Analysts said that the decline in the measure, known as M1, was bigger than had been expected but that M1 had grown so much in the previous two months that it still remained far above the target that the Fed set in its attempt to stimulate non-inflationary economic growth.
In the previous eight weeks, M1 had shot up by $21.9 billion.
“It’s still fluttering in the stratosphere,” said Maury Harris, chief economist at the investment firm of Paine Webber. “We have a lot of erasing of past weeks to do before (financial) markets get excited.”
Review of Strategy
Federal Reserve policy-makers will meet next week to review strategy, but Harris said he expects monetary policy to remain unchanged.

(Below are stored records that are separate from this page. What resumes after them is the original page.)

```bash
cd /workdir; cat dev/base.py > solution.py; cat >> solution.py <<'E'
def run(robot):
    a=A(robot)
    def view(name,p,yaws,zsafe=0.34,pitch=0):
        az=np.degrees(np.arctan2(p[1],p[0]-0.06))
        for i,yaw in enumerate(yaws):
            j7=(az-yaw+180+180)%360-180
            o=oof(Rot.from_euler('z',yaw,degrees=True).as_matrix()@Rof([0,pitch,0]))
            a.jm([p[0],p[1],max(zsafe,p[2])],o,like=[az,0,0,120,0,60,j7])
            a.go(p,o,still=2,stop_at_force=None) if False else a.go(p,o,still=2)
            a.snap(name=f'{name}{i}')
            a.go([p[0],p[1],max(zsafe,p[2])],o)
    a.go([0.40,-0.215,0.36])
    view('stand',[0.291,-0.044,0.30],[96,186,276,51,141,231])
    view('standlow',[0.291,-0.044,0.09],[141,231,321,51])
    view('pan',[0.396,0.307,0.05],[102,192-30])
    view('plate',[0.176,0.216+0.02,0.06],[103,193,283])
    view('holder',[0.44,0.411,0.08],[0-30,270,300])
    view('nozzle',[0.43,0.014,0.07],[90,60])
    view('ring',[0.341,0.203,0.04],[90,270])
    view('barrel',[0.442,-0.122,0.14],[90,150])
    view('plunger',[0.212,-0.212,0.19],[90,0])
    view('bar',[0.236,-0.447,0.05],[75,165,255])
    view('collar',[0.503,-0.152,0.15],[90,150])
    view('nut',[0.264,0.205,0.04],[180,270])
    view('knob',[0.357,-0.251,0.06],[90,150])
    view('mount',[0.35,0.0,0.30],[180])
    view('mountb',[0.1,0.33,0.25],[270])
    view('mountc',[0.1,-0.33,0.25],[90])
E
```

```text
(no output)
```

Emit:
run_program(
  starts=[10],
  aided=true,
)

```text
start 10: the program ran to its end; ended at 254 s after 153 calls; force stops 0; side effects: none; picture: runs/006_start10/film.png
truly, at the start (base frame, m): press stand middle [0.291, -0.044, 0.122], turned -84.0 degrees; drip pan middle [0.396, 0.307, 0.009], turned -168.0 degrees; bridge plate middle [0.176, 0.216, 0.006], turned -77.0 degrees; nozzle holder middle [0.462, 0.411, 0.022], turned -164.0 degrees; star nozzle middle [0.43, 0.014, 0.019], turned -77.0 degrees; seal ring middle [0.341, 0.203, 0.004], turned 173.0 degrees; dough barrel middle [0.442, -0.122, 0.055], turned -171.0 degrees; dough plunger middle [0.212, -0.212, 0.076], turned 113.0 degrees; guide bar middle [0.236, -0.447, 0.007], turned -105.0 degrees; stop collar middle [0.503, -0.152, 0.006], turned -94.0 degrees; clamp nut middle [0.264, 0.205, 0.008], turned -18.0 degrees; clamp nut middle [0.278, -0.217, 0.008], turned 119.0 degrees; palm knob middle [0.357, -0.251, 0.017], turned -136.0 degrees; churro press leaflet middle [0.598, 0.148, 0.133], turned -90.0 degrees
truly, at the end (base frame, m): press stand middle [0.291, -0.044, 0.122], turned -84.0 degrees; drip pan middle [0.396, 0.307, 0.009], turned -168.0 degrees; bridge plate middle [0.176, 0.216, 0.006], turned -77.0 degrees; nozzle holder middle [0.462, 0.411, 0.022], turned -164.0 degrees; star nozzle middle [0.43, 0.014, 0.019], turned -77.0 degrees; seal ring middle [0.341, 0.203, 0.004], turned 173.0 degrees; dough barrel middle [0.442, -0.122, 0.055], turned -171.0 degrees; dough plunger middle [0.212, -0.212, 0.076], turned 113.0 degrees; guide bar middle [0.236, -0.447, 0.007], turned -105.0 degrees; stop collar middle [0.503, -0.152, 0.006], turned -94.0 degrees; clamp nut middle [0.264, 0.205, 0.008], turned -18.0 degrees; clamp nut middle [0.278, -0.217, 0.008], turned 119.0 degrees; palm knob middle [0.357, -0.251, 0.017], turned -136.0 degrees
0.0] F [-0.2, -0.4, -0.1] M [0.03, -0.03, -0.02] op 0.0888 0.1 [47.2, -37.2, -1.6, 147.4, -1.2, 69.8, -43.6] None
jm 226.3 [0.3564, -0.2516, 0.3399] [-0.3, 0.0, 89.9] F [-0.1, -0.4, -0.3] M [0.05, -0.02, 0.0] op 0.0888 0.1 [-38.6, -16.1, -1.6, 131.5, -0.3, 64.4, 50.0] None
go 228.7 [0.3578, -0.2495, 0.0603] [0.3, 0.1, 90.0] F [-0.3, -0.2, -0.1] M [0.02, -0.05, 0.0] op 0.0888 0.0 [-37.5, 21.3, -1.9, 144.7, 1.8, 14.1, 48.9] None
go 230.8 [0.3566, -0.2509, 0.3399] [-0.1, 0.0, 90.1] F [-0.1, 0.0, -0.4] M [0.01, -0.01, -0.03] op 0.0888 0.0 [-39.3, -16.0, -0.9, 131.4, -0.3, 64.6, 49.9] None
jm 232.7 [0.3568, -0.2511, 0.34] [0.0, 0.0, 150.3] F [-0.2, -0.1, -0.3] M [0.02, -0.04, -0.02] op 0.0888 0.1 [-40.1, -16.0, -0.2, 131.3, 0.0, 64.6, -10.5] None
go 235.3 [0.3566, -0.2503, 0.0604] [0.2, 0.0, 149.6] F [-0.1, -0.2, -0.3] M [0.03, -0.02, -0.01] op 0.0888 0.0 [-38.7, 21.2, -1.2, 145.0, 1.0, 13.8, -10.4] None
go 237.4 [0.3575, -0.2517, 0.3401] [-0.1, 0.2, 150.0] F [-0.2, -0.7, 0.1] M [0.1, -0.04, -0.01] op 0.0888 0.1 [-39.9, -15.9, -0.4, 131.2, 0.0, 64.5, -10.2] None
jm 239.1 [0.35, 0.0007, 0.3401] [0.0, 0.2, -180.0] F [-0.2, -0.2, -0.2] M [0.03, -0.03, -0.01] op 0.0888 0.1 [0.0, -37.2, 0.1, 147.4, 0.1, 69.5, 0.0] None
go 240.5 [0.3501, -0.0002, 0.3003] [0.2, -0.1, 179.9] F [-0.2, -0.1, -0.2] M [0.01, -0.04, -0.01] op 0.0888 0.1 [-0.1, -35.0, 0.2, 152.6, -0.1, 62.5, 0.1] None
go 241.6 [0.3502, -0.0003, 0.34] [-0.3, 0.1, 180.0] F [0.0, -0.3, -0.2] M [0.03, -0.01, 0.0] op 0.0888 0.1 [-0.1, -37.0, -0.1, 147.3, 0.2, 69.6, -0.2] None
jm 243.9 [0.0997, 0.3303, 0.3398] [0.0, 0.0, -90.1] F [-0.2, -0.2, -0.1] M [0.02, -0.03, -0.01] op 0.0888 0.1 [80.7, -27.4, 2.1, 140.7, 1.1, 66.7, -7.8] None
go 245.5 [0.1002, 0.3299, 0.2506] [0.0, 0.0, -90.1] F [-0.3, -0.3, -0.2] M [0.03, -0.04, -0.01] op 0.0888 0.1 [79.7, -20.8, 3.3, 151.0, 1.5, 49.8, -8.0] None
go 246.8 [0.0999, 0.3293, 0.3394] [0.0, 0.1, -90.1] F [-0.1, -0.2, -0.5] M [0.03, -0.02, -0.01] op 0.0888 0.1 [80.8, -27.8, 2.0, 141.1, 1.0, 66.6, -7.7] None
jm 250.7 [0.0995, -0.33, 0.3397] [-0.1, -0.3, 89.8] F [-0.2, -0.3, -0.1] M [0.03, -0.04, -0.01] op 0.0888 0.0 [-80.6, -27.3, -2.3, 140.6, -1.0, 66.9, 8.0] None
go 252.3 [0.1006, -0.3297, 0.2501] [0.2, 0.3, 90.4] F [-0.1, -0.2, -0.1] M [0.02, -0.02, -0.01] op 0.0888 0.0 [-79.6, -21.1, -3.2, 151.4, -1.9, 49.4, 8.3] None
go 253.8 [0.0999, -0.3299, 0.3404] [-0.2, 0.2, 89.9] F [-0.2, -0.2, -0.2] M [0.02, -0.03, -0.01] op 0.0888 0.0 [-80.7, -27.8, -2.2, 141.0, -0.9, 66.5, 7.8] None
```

The Fed said M1 fell to a seasonally adjusted $610.4 billion in the week ended Sept. 16 from a revised $613.7 billion in the previous week. The previous week’s figure originally was reported at $613.4 billion.
M1 includes cash in circulation, deposits in checking accounts and non-bank travelers checks, representing funds readily available for spending.
The Fed, in its attempt to provide enough money to keep the economy growing without rekindling higher inflation, has said it would like to see M1 grow between 3% and 8% in the second half of this year.
For the latest 13 weeks, however, M1 averaged $601.7 billion, a 15.1% seasonally adjusted annual rate of gain from the previous 13 weeks.
Harris calculated M1 at $11.7 billion above the upper limits of the Fed’s growth range. He said that was too far over target to allow the Fed to relax its policy and accommodate lower interest rates in its attempt to reduce the value of the dollar.
“Clearly the desire to bring the dollar down precludes a tightening of rates, but at the same time, money supply growth is still too high over target to bring down rates,” Harris said.
Donald Maude, chief economist at Refco Partners, said, “It would still stretch credibility for the Fed to ease” in the face of the excessive money-supply growth.
In the bond market, long-term interest rates dipped briefly after the money supply figures were released at 4:30 p.m. EDT, then edged back up to earlier levels.
Beryl W. Sprinkel, the chairman of the President’s Council of Economic Advisers, told Congress on Wednesday that the biggest uncertainty in an otherwise bright economic outlook was the rapid growth of the money supply.
“If we continue this accelerated rate of growth in money--which I don’t understand and which I don’t think the Federal Reserve understands--this would lead to very serious inflation,” Sprinkel said.
In other reports:
- The Federal Reserve Bank of New York said that commercial and industrial loans at major New York City banks rose $589 million in the week ended Wednesday, compared to a decline of $423 million a week earlier. It said that commercial paper--or short-term corporate IOUs--outstanding nationwide rose $2.83 billion after falling $622 million in the previous week.
- The Federal Reserve said bank borrowings from the Federal Reserve System averaged $608 million in the week ended Sept. 25, up from $421 million in the previous week. For the two weeks ended Sept. 25, borrowings averaged $515 million, down from $723 million in the previous two weeks.
- The Fed said total reserves of member banks averaged a seasonally adjusted $43.52 billion in the two weeks ended Sept. 25, up from $43.37 billion in the previous two-week period. It said the banking system averaged free reserves of $46 million in the latest two weeks, against net borrowed reserves of $39 million for the previous period. Free reserves are a sign that funds are plentiful in the banking system.
- The Federal Reserve Bank of St. Louis reported that the monetary base, the seasonally adjusted total of member bank reserves held at Federal Reserve banks and cash in bank vaults and in circulation, was $232 billion in the week ended Sept. 18, up from $230.4 billion a week earlier.